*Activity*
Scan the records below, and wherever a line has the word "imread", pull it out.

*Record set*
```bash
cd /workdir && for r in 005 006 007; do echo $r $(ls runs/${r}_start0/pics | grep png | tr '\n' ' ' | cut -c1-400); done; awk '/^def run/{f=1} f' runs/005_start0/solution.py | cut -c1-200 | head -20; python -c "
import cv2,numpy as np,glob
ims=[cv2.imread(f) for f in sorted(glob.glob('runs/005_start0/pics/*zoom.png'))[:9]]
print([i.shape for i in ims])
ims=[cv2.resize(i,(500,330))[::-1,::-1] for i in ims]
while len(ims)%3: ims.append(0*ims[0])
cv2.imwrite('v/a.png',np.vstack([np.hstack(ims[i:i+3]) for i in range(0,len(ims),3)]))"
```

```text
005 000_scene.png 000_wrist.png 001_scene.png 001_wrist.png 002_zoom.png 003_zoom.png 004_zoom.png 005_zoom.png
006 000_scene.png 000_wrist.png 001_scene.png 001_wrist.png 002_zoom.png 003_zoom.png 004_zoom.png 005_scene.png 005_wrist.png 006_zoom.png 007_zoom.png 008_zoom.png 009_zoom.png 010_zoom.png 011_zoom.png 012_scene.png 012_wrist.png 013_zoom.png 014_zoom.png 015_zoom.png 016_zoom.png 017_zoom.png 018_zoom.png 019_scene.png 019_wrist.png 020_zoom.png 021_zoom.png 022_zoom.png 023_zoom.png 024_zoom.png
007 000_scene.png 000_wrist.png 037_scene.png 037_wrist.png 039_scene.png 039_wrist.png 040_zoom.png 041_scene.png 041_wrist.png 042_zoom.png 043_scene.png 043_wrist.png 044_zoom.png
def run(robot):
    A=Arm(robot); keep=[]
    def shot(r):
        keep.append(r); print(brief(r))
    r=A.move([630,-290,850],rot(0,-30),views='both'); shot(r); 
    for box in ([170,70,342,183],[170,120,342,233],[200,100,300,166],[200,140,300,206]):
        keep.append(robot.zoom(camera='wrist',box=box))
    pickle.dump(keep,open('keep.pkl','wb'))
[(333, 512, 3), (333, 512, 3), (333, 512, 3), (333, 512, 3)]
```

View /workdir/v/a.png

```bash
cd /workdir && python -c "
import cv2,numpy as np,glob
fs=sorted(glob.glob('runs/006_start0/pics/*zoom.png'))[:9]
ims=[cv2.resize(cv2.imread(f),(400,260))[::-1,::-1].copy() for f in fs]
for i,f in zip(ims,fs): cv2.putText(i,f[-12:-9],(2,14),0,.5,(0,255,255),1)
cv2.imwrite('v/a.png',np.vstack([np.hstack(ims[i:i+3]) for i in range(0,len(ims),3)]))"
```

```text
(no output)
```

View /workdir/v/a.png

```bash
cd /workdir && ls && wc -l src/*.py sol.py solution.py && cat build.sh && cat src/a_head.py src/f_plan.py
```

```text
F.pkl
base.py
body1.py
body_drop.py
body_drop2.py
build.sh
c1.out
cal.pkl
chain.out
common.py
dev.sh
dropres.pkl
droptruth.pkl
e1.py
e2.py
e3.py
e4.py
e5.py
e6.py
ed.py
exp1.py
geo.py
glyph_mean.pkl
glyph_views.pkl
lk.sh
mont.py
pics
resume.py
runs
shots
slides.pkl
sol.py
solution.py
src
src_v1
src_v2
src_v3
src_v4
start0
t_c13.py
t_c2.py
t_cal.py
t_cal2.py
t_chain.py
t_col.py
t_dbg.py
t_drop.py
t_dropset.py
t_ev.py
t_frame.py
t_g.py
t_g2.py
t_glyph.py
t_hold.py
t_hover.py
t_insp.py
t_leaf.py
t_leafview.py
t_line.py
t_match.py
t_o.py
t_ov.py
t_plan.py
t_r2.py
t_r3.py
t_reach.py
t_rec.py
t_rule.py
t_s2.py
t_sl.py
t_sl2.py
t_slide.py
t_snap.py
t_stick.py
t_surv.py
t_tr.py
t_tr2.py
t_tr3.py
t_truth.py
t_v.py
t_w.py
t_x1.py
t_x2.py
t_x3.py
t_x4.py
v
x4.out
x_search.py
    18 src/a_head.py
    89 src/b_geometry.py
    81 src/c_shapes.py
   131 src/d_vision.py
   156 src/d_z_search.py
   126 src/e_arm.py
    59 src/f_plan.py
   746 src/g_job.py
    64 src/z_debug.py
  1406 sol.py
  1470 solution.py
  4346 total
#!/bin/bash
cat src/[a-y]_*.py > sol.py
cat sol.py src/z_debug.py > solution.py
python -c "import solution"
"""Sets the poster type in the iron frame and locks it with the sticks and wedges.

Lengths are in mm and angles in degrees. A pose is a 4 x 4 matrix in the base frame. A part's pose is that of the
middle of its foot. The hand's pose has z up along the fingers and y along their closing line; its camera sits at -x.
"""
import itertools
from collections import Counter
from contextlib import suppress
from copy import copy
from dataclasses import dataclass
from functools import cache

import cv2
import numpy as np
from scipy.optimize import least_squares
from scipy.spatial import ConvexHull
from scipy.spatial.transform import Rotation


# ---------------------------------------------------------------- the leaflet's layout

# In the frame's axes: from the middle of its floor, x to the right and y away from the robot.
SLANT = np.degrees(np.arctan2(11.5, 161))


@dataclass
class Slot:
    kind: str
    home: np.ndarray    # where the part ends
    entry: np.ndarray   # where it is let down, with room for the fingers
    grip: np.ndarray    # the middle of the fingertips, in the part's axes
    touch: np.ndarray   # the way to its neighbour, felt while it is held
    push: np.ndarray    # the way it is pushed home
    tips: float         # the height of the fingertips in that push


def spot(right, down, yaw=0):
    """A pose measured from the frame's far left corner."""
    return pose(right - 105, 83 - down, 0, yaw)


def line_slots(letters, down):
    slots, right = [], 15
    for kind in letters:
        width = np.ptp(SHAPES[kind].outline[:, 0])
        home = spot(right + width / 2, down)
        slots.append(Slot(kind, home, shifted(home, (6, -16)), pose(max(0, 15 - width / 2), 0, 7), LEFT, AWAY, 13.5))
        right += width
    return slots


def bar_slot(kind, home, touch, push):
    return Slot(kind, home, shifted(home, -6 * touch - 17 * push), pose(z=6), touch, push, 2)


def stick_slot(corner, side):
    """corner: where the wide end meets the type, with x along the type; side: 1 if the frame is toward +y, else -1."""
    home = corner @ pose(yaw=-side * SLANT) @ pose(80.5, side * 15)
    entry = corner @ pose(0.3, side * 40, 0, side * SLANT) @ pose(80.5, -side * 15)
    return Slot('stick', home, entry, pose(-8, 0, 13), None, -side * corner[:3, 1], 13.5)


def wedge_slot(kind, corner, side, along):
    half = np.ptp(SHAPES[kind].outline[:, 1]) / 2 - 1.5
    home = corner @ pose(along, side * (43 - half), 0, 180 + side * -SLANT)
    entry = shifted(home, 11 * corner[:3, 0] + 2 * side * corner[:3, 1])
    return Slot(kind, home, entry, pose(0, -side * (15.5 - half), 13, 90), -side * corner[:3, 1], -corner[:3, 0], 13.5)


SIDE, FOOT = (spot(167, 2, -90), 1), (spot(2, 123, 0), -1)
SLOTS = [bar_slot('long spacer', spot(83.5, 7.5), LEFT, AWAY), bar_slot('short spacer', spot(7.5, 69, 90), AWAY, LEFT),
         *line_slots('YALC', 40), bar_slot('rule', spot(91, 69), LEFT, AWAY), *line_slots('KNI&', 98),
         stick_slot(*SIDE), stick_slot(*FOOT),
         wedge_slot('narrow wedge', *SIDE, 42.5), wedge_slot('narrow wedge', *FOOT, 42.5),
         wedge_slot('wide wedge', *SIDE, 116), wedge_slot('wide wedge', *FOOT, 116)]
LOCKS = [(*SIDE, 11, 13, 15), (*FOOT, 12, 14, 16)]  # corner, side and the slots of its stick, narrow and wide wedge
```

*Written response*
ims=[cv2.imread(f) for f in sorted(glob.glob('runs/005_start0/pics/*zoom.png'))[:9]]
ims=[cv2.resize(cv2.imread(f),(400,260))[::-1,::-1].copy() for f in fs]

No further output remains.